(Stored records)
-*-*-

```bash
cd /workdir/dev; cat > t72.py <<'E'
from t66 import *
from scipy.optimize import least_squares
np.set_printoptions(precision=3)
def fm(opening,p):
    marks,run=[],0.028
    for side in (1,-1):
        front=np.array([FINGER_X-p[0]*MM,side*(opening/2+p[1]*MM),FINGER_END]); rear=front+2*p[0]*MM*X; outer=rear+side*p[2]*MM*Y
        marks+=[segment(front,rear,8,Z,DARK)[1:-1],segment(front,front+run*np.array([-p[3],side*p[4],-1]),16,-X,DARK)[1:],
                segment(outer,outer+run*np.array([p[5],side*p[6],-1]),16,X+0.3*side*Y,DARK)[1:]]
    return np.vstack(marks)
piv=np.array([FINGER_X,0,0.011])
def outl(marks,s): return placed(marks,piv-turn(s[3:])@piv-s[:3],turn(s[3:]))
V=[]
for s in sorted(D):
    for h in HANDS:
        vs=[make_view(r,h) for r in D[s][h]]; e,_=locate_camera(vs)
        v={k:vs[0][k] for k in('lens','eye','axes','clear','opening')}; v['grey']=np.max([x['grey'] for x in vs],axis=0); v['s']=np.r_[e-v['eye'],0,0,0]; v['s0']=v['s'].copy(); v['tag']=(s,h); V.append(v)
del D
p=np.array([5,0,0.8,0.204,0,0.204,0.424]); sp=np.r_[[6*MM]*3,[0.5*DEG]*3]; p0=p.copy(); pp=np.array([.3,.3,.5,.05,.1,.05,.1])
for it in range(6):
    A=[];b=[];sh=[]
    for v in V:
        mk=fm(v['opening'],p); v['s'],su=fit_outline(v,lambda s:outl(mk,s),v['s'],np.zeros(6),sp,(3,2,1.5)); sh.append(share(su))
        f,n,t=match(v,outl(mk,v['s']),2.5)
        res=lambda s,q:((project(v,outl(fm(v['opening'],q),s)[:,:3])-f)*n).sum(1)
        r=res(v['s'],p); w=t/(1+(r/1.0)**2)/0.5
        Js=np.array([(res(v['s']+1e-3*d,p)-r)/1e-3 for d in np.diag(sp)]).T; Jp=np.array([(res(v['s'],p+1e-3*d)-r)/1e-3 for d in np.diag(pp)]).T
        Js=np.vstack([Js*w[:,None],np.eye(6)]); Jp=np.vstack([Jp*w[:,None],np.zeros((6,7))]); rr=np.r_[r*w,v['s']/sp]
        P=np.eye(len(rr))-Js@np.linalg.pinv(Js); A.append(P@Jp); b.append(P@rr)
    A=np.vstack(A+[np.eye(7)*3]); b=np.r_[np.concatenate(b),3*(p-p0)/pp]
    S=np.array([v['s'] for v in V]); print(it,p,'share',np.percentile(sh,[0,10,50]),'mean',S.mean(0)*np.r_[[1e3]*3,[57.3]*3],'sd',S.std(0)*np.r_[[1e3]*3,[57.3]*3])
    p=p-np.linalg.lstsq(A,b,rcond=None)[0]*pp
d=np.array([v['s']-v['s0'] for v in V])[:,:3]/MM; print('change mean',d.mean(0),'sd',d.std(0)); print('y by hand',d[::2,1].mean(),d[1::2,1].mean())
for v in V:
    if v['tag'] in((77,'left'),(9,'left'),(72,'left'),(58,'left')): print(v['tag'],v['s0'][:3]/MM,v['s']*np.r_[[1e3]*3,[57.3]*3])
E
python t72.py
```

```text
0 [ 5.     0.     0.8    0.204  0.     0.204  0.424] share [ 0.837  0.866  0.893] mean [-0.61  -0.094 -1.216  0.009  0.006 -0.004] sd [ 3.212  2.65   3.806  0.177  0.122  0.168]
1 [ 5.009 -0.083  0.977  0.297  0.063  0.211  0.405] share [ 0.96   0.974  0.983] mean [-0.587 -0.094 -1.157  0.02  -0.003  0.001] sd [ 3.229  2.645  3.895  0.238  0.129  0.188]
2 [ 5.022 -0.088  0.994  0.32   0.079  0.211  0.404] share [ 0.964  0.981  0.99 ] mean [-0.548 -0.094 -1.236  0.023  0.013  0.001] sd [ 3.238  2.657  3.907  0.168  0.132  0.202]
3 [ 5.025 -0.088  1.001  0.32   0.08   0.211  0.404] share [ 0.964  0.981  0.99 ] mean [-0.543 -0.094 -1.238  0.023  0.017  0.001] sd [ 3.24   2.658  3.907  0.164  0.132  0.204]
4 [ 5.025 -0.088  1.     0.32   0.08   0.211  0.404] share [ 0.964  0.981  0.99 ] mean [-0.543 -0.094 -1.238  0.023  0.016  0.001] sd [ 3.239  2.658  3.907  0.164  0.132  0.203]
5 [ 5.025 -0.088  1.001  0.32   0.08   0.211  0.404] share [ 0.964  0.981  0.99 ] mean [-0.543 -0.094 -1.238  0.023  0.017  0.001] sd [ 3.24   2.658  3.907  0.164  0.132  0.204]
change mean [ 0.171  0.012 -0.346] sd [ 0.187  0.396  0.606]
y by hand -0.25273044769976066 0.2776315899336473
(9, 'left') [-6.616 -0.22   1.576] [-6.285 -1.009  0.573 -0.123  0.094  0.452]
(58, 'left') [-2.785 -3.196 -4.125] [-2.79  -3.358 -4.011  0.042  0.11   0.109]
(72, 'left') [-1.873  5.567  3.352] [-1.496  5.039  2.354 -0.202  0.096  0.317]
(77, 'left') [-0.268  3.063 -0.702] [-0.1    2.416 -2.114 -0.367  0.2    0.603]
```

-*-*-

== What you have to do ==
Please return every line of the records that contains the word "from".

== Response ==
from t66 import *
from scipy.optimize import least_squares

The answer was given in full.